- Born: 24 September 1930 Manchester, England
- Died: 30 December 2013 (aged 83) Prestbury, Cheshire
- Occupation: Broadcaster
- Television: Songs of Praise; Top of the Form;
- Spouse: Sheila Sinclair ​(m. 1954)​
- Children: 2
- Relatives: Peter Wheeler (brother)

= Geoffrey Wheeler (broadcaster) =

English broadcaster (1930–2013)

Geoffrey Wheeler (24 September 1930 – 30 December 2013) was an English broadcaster who presented and developed a range of factual and entertainment programmes on radio and television, including the BBC's Songs of Praise and Top of the Form.

==Life and career==
Wheeler was born in Manchester, but as a child he lived in various places in Britain as his father worked as a hotel manager. While at the Grand Hotel near Piccadilly Gardens in Manchester both he and his younger brother, Peter, met Trevor Hill a BBC producer who regularly put up BBC guests there and for whom they appeared on BBC Radio's Children's Hour. He studied law at the University of Manchester. After auditioning for a radio drama, Wheeler made some 200 radio broadcasts for the BBC while still a student. In 1954 he became a trainee BBC radio producer for the Northern England region, making variety programmes with comedians such as Benny Hill and Morecambe and Wise, and rose to become senior programme producer for the region by 1962. He also began working as a television host on programmes including Come Dancing and, in 1960, an innovative early-evening regional programme using mobile cameras, Lookout.

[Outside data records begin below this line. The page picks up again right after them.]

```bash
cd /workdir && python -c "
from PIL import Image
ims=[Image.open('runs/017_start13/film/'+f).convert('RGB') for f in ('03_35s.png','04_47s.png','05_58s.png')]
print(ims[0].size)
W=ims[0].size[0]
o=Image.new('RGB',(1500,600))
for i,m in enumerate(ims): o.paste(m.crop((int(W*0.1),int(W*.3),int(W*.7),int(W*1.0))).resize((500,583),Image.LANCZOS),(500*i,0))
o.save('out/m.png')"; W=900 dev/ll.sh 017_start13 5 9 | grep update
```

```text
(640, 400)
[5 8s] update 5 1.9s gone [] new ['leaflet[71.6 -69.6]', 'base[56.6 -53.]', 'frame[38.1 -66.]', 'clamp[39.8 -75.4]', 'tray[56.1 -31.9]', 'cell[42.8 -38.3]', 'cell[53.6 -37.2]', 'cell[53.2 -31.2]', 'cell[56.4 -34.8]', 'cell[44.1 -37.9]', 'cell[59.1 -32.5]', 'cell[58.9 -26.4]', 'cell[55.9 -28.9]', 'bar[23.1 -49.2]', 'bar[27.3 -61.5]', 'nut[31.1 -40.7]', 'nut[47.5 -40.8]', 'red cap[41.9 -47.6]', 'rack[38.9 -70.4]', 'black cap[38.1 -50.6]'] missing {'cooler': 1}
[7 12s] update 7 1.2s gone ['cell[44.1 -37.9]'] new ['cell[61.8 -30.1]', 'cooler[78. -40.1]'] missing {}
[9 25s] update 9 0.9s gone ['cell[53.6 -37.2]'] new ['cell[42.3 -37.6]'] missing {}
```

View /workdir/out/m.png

After going freelance in 1963, he presented the school quiz show Top of the Form on BBC television from the early 1960s until the mid-1970s. For Yorkshire Television he presented the educational drama series How We Used to Live in 1969 and created the game show Winner Takes All. Wheeler set the questions and provided voiceovers on the show, which was first broadcast in 1975 and which was based around betting odds. The show was initially hosted by comedian Jimmy Tarbuck before Wheeler briefly presented it in 19871988.

Between 1965 and 1985, Wheeler presented the BBC's religious programme Songs of Praise on many occasions. He also appeared on Call My Bluff and Jackanory. From the 1990s Wheeler presented nostalgic BBC Radio programmes drawing on the corporation's archives, many covering the lives of show business performers in Britain earlier in the century.

Wheeler died after a lengthy illness in a Prestbury, Cheshire, hospice. Peter Wheeler (1934–2010), remembered for his voiceover work, was his brother.

He was also a lay reader in the Church of England.